Everyone was being weird. Everything was weird. Including her.

She still felt giddy. But it was false. Like the emotion had been planted there. Beneath it, she was confused, uneasy, and frustrated.

The two halves of the door began to meet—again moving sideways—and Cain’s shoulders lowered in what appeared to be relief. He looked at her, his eyes dispassionate.

Dispassionate?

She tensed. Not even in the very beginning had he looked at her that way. He looked at most people that way, sure, but not her.
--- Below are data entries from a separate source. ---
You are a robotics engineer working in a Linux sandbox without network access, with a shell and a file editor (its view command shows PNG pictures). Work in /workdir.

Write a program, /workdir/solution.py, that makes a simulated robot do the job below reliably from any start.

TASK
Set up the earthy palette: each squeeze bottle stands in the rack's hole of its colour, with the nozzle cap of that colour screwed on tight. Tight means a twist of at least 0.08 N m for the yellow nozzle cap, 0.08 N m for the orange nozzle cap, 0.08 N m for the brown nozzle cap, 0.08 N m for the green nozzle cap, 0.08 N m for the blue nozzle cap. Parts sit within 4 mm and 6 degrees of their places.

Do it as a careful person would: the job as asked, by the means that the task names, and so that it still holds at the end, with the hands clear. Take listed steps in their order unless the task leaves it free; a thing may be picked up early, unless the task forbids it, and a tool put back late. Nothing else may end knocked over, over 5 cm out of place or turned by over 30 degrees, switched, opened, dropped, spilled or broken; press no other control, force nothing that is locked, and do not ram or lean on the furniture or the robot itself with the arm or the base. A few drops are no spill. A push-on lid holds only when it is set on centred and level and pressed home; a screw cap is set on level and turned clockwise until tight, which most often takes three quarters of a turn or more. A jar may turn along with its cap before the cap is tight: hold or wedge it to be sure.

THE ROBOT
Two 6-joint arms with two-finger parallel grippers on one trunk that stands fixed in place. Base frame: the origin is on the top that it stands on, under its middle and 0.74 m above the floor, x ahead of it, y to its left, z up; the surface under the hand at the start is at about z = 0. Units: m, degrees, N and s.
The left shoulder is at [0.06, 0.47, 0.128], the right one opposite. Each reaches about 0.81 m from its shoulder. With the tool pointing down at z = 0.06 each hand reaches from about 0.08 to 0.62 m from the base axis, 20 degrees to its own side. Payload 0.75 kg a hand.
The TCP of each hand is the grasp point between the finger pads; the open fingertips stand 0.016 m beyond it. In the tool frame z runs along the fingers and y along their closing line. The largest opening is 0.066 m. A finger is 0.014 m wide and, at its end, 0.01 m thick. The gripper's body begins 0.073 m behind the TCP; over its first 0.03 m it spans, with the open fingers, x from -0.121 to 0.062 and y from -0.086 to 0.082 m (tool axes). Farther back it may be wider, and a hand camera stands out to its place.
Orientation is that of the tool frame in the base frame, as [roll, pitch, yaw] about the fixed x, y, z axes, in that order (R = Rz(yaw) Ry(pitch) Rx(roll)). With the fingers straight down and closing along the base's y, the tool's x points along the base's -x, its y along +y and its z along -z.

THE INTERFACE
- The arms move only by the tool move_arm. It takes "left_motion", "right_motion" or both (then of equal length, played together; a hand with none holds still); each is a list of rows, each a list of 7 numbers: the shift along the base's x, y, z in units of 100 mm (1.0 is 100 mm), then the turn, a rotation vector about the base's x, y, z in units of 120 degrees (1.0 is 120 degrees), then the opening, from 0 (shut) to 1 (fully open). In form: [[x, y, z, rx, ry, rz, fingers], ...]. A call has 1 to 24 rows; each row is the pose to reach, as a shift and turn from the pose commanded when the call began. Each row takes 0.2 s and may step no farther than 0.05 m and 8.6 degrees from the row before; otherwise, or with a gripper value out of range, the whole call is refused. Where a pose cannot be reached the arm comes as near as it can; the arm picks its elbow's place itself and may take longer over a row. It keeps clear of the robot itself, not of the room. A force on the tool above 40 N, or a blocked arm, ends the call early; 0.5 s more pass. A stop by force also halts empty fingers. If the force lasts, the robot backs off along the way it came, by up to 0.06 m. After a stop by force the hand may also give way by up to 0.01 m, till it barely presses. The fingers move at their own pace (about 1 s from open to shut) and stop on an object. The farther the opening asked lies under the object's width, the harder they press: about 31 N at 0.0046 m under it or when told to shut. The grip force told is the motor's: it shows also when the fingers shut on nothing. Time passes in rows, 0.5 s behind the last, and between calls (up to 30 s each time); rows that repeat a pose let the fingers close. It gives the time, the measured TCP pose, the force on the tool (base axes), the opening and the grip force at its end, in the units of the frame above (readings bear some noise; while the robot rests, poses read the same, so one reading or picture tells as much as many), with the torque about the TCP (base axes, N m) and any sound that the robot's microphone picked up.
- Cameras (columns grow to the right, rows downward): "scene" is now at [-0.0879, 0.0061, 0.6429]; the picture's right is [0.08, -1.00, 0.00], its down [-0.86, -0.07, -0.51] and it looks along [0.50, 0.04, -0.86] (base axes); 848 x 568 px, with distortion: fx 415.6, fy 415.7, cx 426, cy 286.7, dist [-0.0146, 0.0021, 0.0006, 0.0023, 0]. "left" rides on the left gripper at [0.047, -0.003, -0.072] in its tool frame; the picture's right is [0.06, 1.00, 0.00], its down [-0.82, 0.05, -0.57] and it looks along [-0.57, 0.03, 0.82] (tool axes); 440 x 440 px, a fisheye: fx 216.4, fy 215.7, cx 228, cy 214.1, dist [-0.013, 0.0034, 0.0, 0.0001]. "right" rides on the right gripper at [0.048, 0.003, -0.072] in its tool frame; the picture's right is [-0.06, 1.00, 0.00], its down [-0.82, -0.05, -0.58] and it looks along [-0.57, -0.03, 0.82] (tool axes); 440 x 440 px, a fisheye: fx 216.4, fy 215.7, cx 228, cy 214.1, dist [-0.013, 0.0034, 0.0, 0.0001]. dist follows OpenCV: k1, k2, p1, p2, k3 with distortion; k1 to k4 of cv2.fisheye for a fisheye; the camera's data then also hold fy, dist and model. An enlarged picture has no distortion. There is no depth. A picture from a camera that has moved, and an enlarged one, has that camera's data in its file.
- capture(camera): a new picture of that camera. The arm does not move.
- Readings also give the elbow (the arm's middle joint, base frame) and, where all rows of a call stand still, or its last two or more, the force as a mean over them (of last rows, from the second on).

Something was so very wrong here.

His form shimmered. Flashed into something else for the merest moment. Into someone else. But then he was normal again. Only not. Because that detached look was still there.

Her uneasiness built, overriding the giddiness. Not Cain. No way.

Her surroundings flickered. Furnishings and walls shrank to nothing, revealing—

And then they were back.

She squeezed her eyes shut and shook her head. No, this wasn’t real. It wasn’t. But when she opened her eyes, nothing had changed.

Her monster shoved her hard, and a breeze swirled urgently around her. Her vision swam again, becoming a swirl of colors . . . and they reformed into a whole other scene. The chamber walls were gone. The Ancients were gone. She was inside the city elevator, and two male fey were staring down at her.